Single by Zedd and Alessia Cara

from the album Stay +
- Released: 23 February 2017
- Recorded: December 2016
- Genre: EDM; dance-pop;
- Length: 3:30
- Label: Interscope; Def Jam;
- Songwriters: Linus Wiklund; Sarah Aarons; Anders Frøen; Alessia Caracciolo; Anton Zaslavski; Jonnali Parmenius;
- Producers: Zedd; Lotus IV;

Zedd singles chronology
| "Ignite" (2016) | "Stay" (2017) | "Get Low" (2017) |

Alessia Cara singles chronology
| "How Far I'll Go" (2016) | "Stay" (2017) | "1-800-273-8255" (2017) |

Music video
- "Stay" on YouTube

= Stay (Zedd and Alessia Cara song) =

2017 single by Zedd and Alessia Cara

"Stay" is a song by Russian-German electronic music producer Zedd and Canadian singer Alessia Cara.
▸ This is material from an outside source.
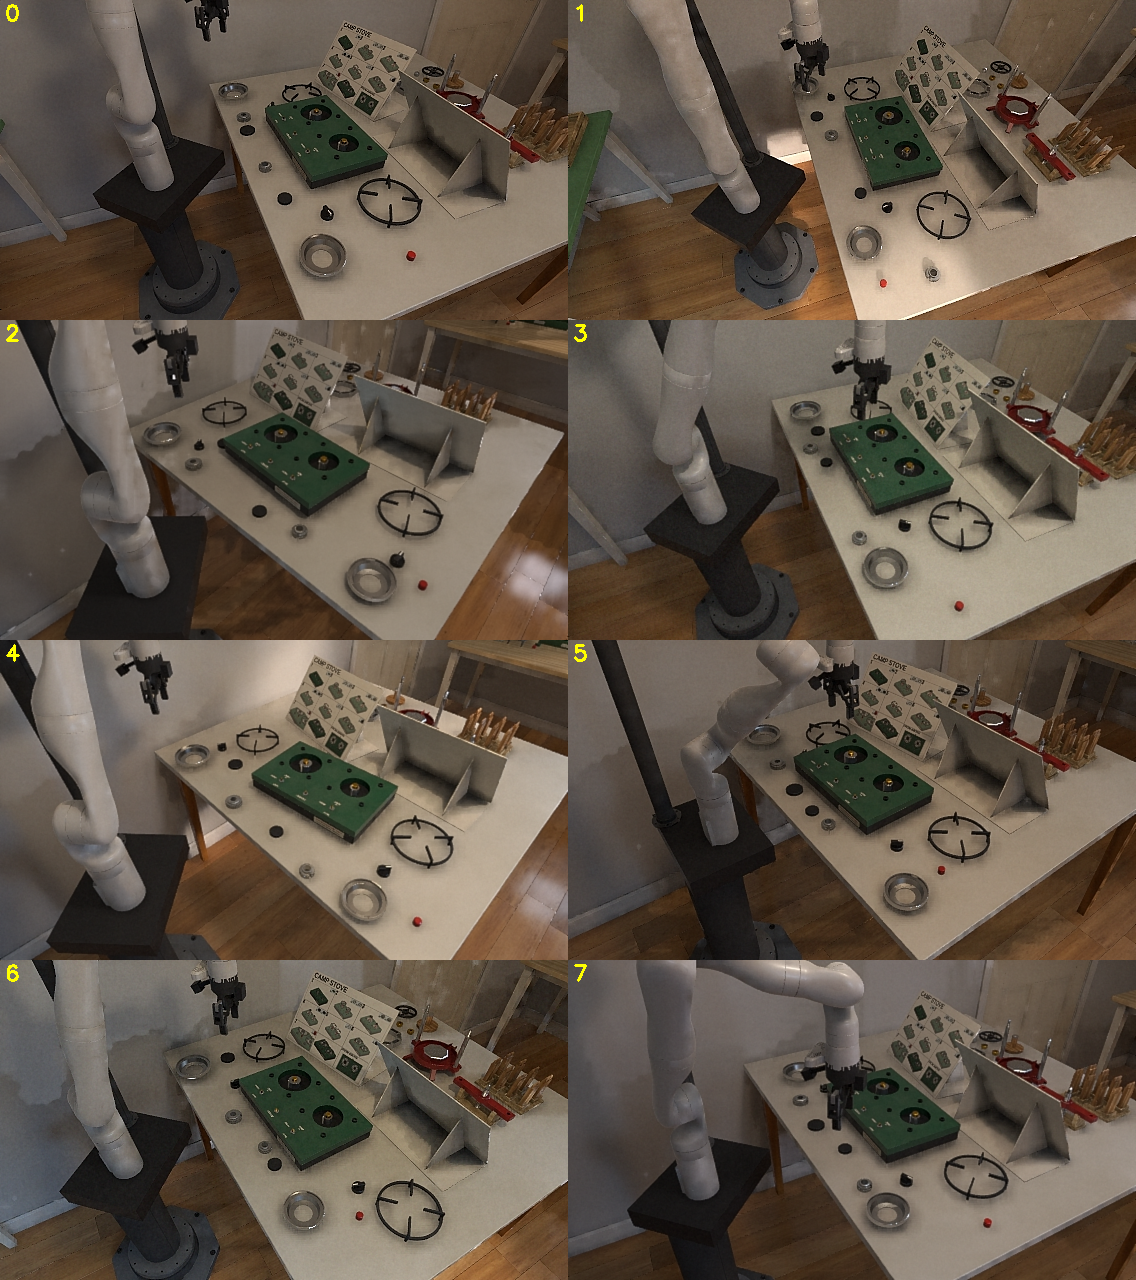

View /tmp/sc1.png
The single was released on 23 February 2017 through Interscope Records, and is also featured on the Japanese edition of Cara's second studio album, The Pains of Growing. The official music video was released on YouTube on 18 April 2017. Commercially, the song reached the top ten in ten countries, including the United States and the United Kingdom. It is certified Platinum or higher in seventeen countries.

==Composition==
"Stay" is a dance-pop song influenced by contemporary R&B performed in the key of F minor in common time with a tempo of 102 beats per minute. It follows a chord progression of D–F5–E, and Cara's vocals span from F_{3} to D_{5}. The song introduction contain a sample from Banks's 2016 track "Poltergeist".

==Music videos==
A lyric video for "Stay" was released on February 23, 2017, and has over 560 million views as of October 2025.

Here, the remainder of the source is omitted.